Все остальное произошло с такой ошеломляющей скоростью, что Нина Александровна не успела ничего понять и даже услышать. Судья мгновенно, без точек и запятых, скороговоркой прочла короткое заявление, не дав ни секунды передышки, поглядев направо и налево – наперсницы! – спросила у Нины Александровны, согласна ли она на развод, и как только Нина Александровна промолвила «да», суд встал как по команде и Кропачева прочла решение, да так быстро, так мгновенно, что все это походило не на суд, а на «скорую помощь».
– Суд удовлетворил ваш иск. Последний вопрос: кто будет платить?
– Я! – не дав судье договорить, заявил Замараев, и на этом все кончилось…
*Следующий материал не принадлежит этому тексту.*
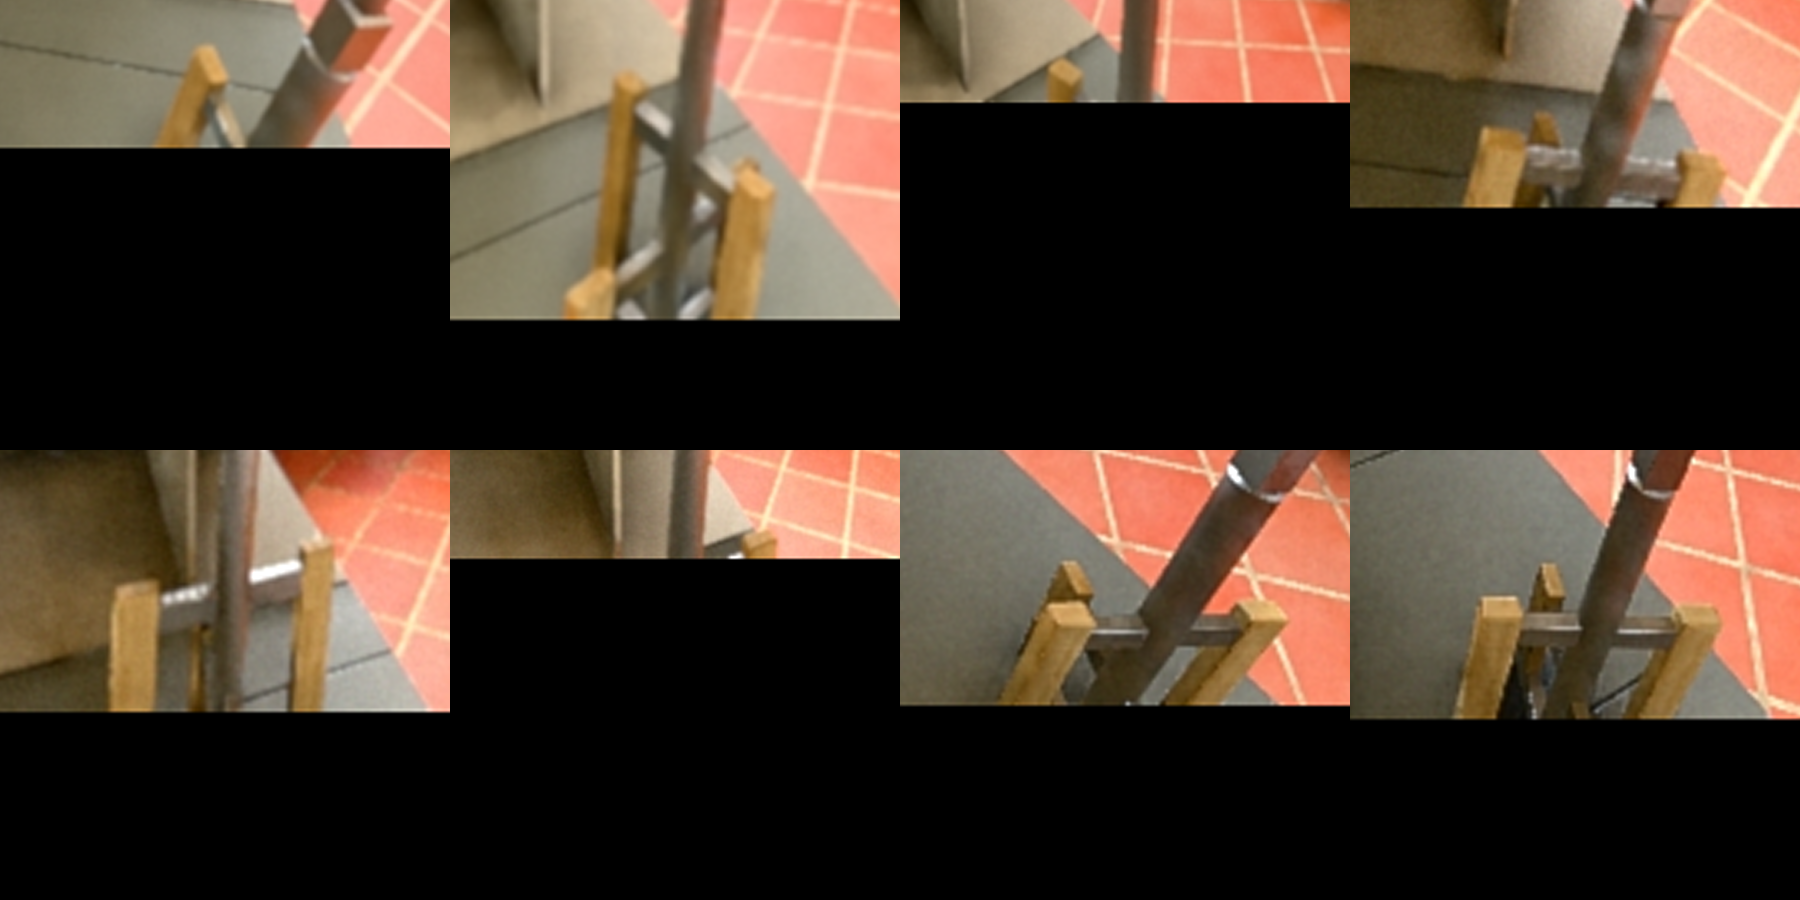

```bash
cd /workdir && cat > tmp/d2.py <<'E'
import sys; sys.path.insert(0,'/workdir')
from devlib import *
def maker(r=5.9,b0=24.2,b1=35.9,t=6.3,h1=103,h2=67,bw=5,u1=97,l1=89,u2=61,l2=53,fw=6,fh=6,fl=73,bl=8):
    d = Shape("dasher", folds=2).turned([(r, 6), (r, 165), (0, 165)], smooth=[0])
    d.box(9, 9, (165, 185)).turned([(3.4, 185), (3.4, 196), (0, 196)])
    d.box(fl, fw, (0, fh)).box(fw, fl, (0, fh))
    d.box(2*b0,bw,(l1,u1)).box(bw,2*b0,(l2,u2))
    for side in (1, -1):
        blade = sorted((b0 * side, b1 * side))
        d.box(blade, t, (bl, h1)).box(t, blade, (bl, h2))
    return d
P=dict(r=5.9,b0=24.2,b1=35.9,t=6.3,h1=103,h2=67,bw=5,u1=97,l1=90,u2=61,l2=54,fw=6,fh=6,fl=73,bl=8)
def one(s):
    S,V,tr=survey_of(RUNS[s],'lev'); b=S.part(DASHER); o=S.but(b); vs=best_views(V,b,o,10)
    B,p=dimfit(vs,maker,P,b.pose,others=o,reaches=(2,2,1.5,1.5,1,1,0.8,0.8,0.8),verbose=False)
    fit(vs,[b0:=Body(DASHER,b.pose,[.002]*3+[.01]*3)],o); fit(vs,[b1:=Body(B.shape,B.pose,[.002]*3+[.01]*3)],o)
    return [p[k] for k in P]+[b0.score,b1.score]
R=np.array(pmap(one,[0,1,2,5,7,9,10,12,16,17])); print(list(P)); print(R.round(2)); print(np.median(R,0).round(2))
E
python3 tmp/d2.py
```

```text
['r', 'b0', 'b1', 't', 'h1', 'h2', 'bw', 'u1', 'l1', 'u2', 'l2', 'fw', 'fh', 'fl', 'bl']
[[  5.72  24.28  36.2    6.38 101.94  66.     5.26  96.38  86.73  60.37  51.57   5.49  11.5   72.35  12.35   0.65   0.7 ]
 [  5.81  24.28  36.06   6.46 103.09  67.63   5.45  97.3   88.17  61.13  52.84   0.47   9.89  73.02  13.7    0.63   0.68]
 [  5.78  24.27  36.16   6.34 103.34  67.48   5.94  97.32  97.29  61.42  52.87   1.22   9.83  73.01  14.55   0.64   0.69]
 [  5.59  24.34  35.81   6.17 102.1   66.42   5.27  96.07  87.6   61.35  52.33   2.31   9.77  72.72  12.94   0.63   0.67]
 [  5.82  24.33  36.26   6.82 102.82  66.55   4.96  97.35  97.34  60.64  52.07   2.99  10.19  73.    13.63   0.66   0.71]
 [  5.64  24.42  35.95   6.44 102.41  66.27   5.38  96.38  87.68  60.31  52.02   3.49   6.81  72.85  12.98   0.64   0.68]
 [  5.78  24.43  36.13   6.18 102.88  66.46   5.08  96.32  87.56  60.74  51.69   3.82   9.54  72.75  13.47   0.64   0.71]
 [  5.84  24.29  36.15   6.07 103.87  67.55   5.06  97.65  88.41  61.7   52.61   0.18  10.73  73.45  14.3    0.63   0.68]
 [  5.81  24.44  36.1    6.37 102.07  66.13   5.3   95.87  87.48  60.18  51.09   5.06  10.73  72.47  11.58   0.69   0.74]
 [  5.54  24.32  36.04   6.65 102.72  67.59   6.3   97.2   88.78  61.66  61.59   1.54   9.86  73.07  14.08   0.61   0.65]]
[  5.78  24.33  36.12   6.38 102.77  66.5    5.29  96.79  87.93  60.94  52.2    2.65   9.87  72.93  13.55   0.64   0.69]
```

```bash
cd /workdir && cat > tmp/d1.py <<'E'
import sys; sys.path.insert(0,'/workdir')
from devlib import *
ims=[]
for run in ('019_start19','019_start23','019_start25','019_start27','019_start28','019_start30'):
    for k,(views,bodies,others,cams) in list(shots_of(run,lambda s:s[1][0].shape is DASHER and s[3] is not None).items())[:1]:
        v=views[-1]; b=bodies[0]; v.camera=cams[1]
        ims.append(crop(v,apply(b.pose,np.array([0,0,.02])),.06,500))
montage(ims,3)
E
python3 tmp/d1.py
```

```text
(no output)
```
Когда Нина Александровна мерным бережно-уверенным шагом выходила из комнаты для судебных заседаний, она услышала, как та женщина судейского вида, что шепталась в коридоре с Замараевым, сказала ему радостно: «Поздравляю, Алексей -Евтихианович!» А он, гражданин Замараев, наверное, раскланявшись в ответ на поздравления, барскими шаркающими шагами уже двигался за гражданкой Савицкой Ниной Александровной, но добрался только до середины грязного коридора, потом звук его теплых французских ботинок стал замедляться и как-то незаметно утишился совсем, точно бывший муж растаял в затхлом воздухе. Потому Нина Александровна до конца коридора дошла одна, ей неудержимо хотелось обернуться и посмотреть, что произошло с зимними ботинками Замараева, но она, конечно, не обернулась и вскоре оказалась на улице, где все было сереньким, низким и грязноватым, кроме сверкающей лаком «Волги», принадлежащей Таежнинской сплавной конторе.
– Пожалуйста, Нина Александровна!
Подходя к машине, она почему-то ощущала себя такой же сильной, яркой и стремительной, как новенькая «Волга».
– Отправляйтесь в Таежное! – приказала Нина Александровна дяде Коле.– Я задержусь…
День в Пашеве выдался теплым, сырым, темным от низких сероватых туч; все вокруг по-прежнему казалось грязным, низким и широким, в ста метрах от райисполкома буксовал на раскисшей дороге большой зеленый грузовик, похожий на гигантскую навозную муху и жужжанием и цветом. Над машиной летали обрадованные суматохой сороки, напоминающие из-за всеобщей серости ворон.
Сначала Нина Александровна не знала, куда ведут ее ноги, шла только для того, чтобы не останавливаться, а потом поняла, что левая нога стремится в райисполком, где Нина Александровна как депутат бывала почти всякий раз, когда приезжала в райцентр. Обнаружив, куда ведут ее ноги, она поняла, чего им, ногам, надо: дела, отвлечения от тяжелых мыслей, энергичного существования.
Остановившись, Нина Александровна по-крестьянски заботливо подумала о том, что, по всей вероятности, затишье в серых и низких тучах кончится мокрым снегом – так они были тяжелы, обременены, перенасыщены. И она пошла быстро в другую сторону… Звук буксующего грузовика постепенно затихал за спиной, сороки тоже угомонились, обнажившийся местами от снега деревянный тротуар, казалось, был бесстыдно голым; над районным маслозаводом висела такая крупная вывеска, какой, наверное, не имели заводы-гиганты; здесь же на воротах, как на таежнинской парикмахерской, бессонно разговаривал динамик: «…выпуск станков увеличился…»
Райцентр внезапно кончился – дома оборвались, словно кинопленка, увиделась небольшая возвышенность, на которую изящно и легко взбегали кресты и звезды большого благоустроенного кладбища. Так вот куда вели теперь ноги Нину Александровну Савицкую! Впрочем, посещать кладбище давно стало для нее разрядкой. Нина Александровна начала подниматься на кладбищенский взгорок, что сейчас, после развода с Алексеем Замараевым, оказалось для нее просто необходимым. Она подумала о том, что вот в эти самые минуты, когда каждая клеточка ее тела так напряжена, что она самой себе кажется сияющей, яркой и сильной, как директорская «Волга», могут наконец на фоне кладбищенских мыслей о бренности всего сущего прийти ответы на неразрешимые пока вопросы ее теперешней жизни. «Жаль только,– издеваясь над собой, думала Нина Александровна,– что кладбище такое благоустроенное, современное, чистенькое. Эх, была бы разруха, упавшие кресты, растерзанные могилы!»